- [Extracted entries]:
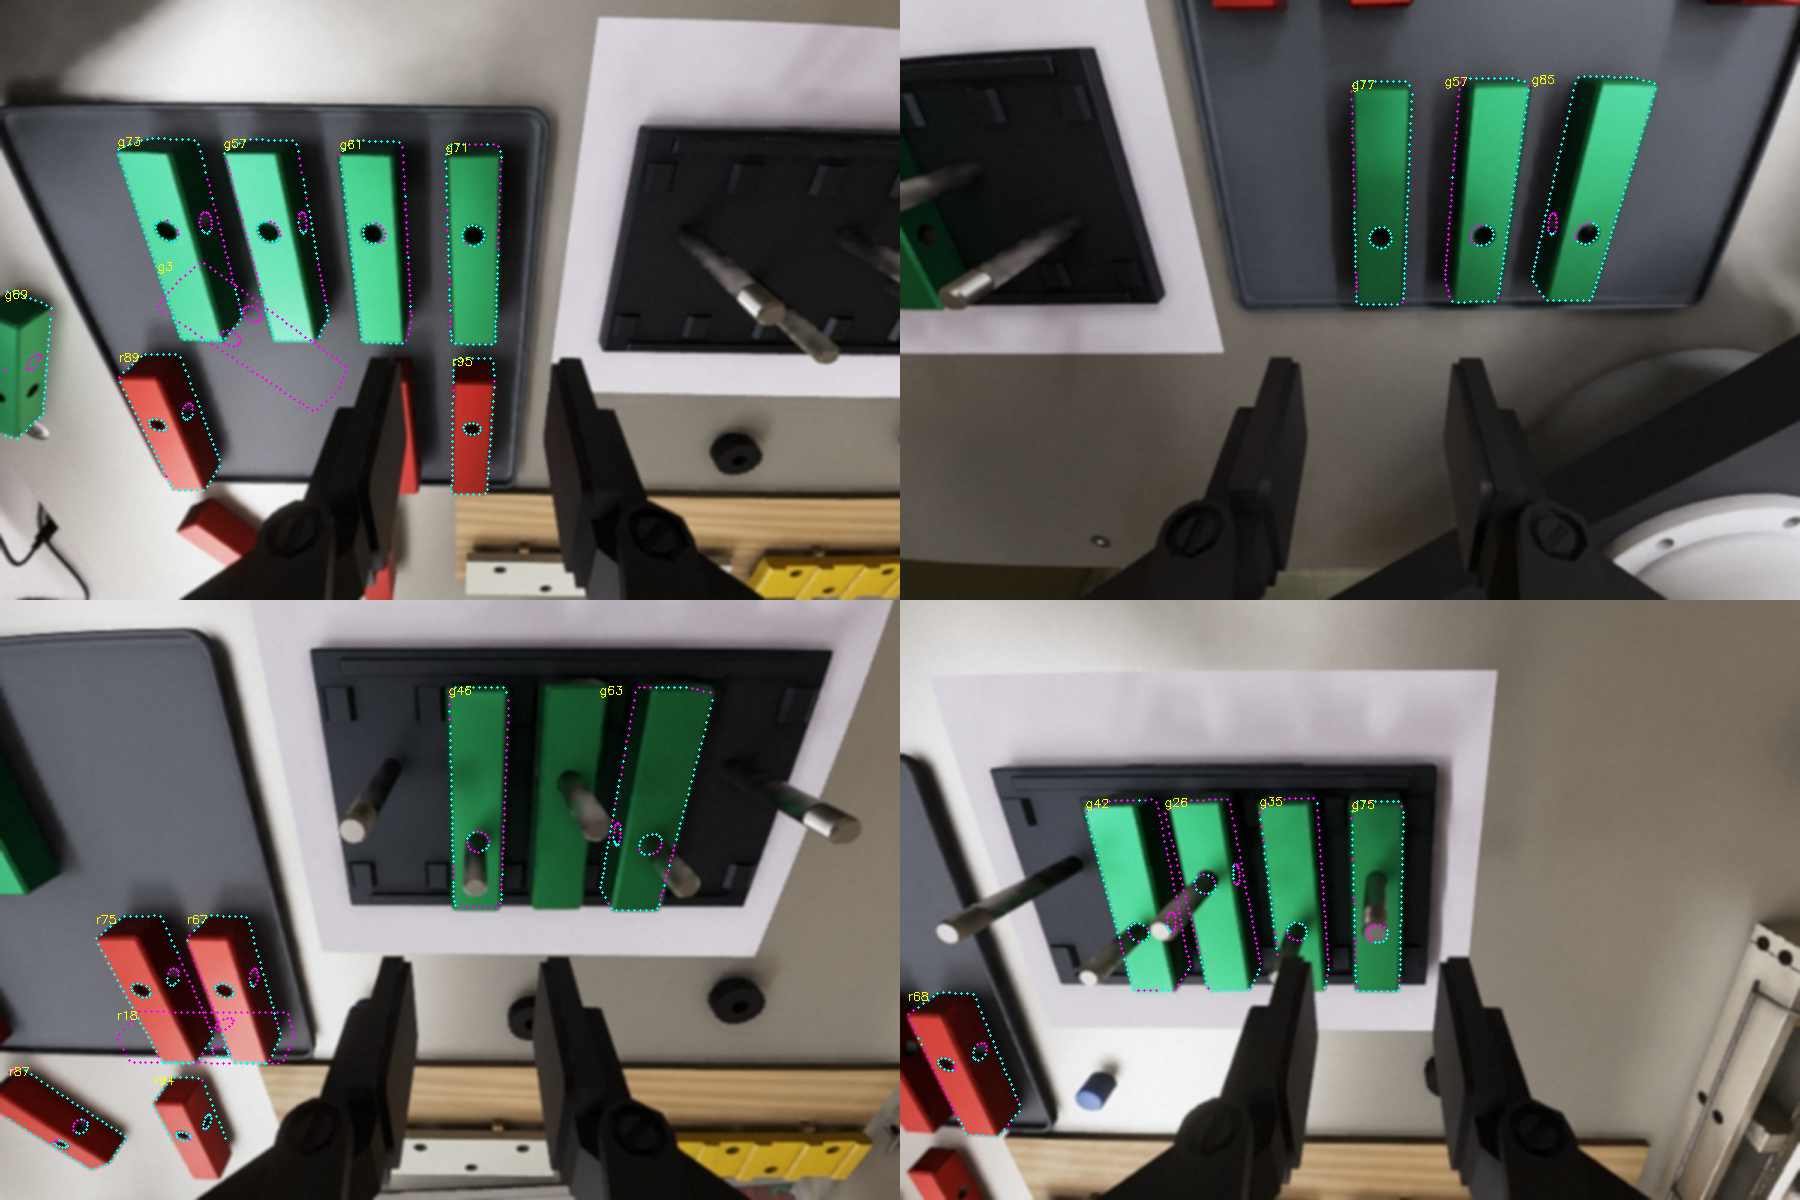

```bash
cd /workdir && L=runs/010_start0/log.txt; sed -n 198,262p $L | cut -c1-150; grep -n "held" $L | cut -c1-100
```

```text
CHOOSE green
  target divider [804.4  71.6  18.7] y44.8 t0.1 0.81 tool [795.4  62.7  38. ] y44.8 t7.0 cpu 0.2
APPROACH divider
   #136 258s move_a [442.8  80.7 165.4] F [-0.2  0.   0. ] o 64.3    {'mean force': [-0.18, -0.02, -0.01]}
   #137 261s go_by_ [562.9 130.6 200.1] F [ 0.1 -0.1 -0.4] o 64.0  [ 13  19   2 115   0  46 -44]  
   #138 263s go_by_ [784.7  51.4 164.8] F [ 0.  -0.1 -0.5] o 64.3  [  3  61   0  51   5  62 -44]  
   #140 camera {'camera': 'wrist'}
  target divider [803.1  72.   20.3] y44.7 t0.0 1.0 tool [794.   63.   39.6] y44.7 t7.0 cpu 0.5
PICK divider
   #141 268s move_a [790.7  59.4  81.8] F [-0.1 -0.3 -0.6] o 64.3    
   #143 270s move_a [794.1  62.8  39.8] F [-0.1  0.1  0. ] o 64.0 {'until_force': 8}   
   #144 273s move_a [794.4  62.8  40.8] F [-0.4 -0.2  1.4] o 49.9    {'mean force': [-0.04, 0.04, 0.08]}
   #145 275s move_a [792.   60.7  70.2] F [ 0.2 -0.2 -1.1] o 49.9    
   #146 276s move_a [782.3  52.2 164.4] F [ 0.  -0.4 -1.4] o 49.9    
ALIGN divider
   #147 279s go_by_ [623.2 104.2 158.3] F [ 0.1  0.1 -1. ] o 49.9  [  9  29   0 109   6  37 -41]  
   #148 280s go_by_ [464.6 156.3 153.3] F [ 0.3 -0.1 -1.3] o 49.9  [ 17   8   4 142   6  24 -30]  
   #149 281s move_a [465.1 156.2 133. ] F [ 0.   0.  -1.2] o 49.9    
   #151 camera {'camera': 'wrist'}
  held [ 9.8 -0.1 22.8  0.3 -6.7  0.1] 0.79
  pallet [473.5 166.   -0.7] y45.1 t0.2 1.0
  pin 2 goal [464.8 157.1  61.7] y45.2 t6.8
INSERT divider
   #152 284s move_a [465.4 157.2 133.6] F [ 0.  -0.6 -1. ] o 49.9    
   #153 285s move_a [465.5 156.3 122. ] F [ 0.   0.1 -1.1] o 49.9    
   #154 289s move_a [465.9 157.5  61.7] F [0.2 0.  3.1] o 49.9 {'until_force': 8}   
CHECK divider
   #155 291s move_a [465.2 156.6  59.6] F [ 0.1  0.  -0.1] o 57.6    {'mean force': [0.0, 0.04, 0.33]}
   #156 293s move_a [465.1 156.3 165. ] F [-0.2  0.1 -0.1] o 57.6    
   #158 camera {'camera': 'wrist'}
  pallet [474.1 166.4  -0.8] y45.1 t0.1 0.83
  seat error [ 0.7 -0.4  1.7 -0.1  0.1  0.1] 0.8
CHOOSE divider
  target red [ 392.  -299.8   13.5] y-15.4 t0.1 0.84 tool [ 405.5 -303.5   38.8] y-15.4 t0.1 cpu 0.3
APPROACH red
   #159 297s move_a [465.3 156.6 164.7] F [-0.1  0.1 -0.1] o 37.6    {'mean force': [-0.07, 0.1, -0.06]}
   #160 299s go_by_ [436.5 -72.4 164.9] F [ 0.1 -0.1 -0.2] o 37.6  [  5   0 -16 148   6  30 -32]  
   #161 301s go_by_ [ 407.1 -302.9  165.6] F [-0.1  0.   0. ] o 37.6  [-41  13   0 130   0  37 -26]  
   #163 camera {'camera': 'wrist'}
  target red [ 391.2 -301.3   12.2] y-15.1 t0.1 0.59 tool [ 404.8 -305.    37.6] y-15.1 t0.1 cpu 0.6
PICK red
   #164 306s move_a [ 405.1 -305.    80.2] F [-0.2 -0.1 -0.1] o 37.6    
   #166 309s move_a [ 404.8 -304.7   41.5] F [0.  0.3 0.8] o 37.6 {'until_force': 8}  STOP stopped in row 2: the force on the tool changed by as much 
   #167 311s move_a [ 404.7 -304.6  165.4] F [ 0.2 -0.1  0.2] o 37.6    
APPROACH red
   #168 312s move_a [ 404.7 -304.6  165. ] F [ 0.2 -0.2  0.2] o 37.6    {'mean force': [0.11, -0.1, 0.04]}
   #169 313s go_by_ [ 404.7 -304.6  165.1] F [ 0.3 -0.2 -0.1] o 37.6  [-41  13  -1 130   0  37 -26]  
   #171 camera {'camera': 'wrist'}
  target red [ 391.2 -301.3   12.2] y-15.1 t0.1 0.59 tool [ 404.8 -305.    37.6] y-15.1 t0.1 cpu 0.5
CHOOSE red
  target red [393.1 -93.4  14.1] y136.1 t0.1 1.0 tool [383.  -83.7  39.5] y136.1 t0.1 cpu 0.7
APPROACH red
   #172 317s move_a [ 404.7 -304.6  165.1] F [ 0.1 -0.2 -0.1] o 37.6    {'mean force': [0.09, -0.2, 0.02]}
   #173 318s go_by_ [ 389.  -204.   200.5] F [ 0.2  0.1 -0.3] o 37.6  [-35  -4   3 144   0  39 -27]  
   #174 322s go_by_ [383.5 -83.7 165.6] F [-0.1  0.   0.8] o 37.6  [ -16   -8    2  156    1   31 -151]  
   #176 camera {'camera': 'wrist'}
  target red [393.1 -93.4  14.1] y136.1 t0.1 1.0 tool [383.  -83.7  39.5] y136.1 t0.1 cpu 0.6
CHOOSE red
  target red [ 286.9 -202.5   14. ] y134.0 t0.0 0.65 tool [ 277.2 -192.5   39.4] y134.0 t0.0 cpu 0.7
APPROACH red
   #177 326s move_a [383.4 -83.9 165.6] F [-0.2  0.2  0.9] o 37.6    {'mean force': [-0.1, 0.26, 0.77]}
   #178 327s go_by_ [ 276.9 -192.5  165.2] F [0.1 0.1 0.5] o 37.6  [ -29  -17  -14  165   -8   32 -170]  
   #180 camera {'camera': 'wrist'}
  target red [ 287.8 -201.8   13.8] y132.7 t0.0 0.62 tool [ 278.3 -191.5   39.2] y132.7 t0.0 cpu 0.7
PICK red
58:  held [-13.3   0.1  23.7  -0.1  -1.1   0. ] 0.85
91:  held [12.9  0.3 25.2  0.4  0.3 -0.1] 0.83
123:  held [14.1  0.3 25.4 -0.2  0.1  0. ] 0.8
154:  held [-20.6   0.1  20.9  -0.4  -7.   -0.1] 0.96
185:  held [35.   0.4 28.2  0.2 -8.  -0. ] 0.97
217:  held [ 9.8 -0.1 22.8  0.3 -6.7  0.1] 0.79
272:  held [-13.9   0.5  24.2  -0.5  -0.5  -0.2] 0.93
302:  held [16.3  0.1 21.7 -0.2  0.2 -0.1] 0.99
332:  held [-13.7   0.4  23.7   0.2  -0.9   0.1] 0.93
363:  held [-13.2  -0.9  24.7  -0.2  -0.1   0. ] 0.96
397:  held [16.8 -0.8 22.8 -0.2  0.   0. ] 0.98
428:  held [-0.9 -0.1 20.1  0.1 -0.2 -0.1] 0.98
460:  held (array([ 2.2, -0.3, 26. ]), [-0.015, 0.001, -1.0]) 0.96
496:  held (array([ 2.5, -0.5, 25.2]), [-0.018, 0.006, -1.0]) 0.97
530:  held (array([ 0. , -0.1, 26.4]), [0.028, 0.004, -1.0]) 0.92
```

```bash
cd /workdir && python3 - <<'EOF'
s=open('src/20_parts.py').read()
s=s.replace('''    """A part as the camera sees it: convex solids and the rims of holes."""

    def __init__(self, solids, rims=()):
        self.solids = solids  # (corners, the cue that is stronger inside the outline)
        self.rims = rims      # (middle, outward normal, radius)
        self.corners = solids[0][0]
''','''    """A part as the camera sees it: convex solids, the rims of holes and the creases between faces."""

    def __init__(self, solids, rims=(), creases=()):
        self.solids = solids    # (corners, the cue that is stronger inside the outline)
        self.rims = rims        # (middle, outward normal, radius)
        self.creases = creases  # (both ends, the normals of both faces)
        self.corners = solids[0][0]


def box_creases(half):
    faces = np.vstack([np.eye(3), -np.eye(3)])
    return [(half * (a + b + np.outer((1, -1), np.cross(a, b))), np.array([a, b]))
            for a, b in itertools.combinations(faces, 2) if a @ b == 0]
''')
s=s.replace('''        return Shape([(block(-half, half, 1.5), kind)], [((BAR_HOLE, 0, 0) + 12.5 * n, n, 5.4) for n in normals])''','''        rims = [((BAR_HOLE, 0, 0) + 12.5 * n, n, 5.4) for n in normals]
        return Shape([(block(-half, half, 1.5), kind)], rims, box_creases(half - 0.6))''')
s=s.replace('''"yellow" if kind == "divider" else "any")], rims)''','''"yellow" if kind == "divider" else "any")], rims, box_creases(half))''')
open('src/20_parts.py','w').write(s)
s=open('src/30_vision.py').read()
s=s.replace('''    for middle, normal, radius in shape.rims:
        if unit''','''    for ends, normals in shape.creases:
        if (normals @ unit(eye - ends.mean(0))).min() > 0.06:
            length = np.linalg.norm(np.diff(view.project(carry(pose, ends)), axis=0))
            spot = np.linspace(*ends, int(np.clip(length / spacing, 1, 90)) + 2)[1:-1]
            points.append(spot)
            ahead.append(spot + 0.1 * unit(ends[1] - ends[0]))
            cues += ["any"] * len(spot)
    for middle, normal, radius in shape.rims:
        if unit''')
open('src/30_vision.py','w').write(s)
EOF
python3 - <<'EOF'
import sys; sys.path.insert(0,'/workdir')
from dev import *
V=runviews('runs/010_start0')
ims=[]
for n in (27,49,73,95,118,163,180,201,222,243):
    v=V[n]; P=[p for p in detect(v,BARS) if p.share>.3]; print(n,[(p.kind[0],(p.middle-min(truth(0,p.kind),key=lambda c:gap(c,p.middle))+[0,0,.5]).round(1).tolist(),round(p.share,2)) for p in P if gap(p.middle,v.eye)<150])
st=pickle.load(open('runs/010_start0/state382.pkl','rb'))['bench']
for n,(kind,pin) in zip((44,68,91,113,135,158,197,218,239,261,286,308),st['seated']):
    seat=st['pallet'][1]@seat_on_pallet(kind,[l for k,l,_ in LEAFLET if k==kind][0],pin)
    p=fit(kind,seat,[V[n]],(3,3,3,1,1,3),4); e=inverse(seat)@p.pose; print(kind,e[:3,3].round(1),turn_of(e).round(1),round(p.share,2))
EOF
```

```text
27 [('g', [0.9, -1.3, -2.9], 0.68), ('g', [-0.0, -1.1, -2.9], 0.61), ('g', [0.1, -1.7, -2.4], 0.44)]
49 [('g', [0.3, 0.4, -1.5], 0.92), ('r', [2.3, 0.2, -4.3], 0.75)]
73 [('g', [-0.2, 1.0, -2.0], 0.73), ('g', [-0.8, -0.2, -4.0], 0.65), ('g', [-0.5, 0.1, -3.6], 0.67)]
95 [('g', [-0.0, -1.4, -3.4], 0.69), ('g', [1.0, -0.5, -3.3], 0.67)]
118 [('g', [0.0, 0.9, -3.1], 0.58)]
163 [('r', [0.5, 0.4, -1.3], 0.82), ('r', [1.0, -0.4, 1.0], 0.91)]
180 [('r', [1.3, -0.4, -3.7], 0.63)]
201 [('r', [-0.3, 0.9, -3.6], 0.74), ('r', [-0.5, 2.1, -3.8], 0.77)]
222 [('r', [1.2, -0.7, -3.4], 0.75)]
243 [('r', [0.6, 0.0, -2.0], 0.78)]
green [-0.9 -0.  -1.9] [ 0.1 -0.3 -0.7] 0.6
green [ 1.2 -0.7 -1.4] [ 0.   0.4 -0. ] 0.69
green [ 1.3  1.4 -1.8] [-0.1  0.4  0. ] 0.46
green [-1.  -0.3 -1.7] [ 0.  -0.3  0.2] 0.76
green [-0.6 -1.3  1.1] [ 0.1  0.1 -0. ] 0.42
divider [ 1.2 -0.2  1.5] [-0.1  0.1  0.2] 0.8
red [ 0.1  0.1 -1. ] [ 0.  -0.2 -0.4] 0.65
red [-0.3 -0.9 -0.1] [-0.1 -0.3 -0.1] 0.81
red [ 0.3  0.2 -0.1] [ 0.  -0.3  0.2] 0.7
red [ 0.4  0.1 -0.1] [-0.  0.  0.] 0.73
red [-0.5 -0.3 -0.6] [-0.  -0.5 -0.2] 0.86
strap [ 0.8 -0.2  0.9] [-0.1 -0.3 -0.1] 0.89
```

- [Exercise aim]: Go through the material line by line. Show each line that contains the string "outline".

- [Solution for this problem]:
        self.solids = solids  # (corners, the cue that is stronger inside the outline)
        self.solids = solids    # (corners, the cue that is stronger inside the outline)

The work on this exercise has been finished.